After Taylor and Will left, the room calmed down a little bit. Caroline was stable and there was no one rushing in and out anymore. The hospital's Chaplin came and was so kind to us. He found me a pump and I remember sitting in the room all by myself with Caroline in her bed, pumping milk for two babies who couldn't drink it and being able to do nothing but cry. I couldn't think or pray or understand or plan or prepare. I had no control over the situation, I couldn't stop it from happening, I couldn't help my babies. All I could do was cry. After a while I was told that Caroline was going to spend the night on one of the hospital floors for monitoring, so I gathered all of our things and followed as my baby girl was pushed to her room. I didn't really know what to do once we were "dropped off." I couldn't pick her up, hold her or comfort her in any way. I just stared at her in disbelief. The nurse came in to help me hold her and try to give her a bottle (she was still eating some but was also getting fluids through an IV). That night I stayed with her while Taylor spent the night with Will. Around 2am I got to carry her to get a head ultrasound and I didn't know that when I put her down it would be the last time I would hold my baby girl for almost a month. My heat was broken and torn. I couldn't be with both of my babies and they, for the first time, were separated from each other. That night Will had a PICC line inserted and a head ultrasound like Caroline. They also both had blood platelet transfusions. In the morning, Caroline joined Will in the PICU and Will was intubated. 24-hours had gone by and even now I can't begin to describe how I was feeling. I don't know if it's cause I can't remember or if it's because I couldn't process it at the time. That morning I saw my little baby boy needing a machine to help him breath. He needed fluids through an IV because he couldn't eat and he needed blood transfusions because his body wasn't working properly. And no one knew why. Most doctors thought it was an infection, but unfortunately it could take days to weeks for some of the tests to come back. Some doctors thought maybe it was something metabolic or a genetic disease. Both babies were showing similar symptoms. They were fraternal twins, the pregnancy was healthy, there were no complications with the birth, so some type of infection seemed to make sense. Even so, we had no idea and and it was scary.
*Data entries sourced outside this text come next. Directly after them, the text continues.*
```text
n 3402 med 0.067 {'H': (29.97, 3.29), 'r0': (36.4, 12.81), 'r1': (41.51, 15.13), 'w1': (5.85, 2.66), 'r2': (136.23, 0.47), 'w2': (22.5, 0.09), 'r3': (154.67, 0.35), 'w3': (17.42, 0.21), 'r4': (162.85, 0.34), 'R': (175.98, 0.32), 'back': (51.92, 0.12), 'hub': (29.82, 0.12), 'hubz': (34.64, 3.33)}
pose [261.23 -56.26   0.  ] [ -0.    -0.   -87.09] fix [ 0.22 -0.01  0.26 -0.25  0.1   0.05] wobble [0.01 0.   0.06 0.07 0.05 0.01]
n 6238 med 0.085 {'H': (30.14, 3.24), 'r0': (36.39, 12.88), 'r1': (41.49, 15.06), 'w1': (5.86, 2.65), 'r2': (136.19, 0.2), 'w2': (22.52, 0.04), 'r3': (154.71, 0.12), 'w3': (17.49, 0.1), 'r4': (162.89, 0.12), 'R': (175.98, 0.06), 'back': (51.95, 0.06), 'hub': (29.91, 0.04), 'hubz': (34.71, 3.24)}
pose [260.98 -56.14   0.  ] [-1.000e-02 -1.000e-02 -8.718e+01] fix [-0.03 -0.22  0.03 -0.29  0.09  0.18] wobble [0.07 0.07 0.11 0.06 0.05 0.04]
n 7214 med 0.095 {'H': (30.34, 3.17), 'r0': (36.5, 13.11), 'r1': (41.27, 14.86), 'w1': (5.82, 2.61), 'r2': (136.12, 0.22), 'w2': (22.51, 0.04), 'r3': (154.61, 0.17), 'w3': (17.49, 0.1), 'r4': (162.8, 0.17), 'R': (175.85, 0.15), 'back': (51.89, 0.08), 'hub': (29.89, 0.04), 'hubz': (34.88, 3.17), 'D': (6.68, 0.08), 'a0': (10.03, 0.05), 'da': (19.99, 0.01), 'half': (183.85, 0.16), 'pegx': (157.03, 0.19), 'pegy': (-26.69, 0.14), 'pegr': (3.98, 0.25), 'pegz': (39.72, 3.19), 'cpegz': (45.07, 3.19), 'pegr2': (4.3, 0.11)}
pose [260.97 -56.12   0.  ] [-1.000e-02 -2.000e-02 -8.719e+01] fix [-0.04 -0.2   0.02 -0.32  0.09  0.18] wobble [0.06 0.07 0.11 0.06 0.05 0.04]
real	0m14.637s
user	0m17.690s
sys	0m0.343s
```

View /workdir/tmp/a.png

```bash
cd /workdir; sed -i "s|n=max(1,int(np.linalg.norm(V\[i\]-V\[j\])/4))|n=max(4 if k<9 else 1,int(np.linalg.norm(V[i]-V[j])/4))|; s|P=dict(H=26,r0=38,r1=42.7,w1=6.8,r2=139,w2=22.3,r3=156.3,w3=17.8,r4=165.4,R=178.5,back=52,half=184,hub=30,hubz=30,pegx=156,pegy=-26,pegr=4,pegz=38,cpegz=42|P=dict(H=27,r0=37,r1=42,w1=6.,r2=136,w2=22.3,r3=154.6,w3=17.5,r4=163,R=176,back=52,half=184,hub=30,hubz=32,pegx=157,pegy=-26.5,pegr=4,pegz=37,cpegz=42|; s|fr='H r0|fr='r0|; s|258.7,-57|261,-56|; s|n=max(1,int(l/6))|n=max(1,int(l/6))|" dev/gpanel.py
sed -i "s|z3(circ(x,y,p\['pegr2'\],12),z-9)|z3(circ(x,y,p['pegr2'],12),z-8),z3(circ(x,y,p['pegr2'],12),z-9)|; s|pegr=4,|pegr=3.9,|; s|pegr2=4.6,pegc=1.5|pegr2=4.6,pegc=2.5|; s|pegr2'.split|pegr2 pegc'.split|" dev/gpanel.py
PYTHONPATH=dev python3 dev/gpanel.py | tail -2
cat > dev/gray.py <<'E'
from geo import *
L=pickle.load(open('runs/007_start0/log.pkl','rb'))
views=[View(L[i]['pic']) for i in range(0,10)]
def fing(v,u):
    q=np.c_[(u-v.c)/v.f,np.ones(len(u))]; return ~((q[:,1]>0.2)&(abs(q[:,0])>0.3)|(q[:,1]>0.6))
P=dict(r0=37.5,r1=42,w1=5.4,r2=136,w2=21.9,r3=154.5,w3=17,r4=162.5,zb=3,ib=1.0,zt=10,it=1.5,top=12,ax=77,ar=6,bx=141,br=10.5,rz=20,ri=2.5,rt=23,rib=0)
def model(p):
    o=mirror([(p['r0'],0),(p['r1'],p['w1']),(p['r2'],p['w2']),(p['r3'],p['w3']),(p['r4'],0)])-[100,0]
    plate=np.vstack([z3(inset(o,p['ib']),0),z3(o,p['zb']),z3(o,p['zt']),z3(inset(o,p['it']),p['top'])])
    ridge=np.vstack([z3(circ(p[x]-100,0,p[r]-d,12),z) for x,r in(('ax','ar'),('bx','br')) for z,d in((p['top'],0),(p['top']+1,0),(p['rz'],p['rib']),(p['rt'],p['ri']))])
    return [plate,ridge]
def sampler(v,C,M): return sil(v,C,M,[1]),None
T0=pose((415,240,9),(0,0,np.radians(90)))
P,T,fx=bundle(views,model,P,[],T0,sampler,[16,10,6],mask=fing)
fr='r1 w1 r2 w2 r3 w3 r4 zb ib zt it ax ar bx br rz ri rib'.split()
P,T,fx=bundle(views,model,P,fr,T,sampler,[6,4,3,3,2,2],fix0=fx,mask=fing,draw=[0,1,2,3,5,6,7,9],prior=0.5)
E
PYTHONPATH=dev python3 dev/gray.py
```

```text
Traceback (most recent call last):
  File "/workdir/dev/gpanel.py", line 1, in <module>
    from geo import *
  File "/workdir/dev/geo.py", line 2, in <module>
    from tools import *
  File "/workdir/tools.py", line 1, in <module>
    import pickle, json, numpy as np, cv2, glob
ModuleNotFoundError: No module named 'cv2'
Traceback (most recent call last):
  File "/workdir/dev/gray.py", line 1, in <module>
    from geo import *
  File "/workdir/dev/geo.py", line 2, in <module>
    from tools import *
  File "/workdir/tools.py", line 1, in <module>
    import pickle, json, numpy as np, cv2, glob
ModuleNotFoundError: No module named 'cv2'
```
Scary. If there is any word that could possibly describe my emotion it would be SCARED. Looking back on my text messages with my husband, that word stands out to me more than anything else from that first 24-hours. Multiple times I ended my text to Taylor with, "I'm scared." I was sacred that my babies were sick. I was scared of the unknown and uncertainty I was scared of not being in control. I was scared that my babies were in pain. I was scared that I couldn't help them. I was scared that I didn't know what to ask, I didn't know the medical terms, I didn't know the medications, the machines, the numbers. I was scared that no one knew why. I was scared that they would get worse. I was scared that they would die. I was so scared.
These are the last pictures that I took of Will and Caroline at home before we went to the ER.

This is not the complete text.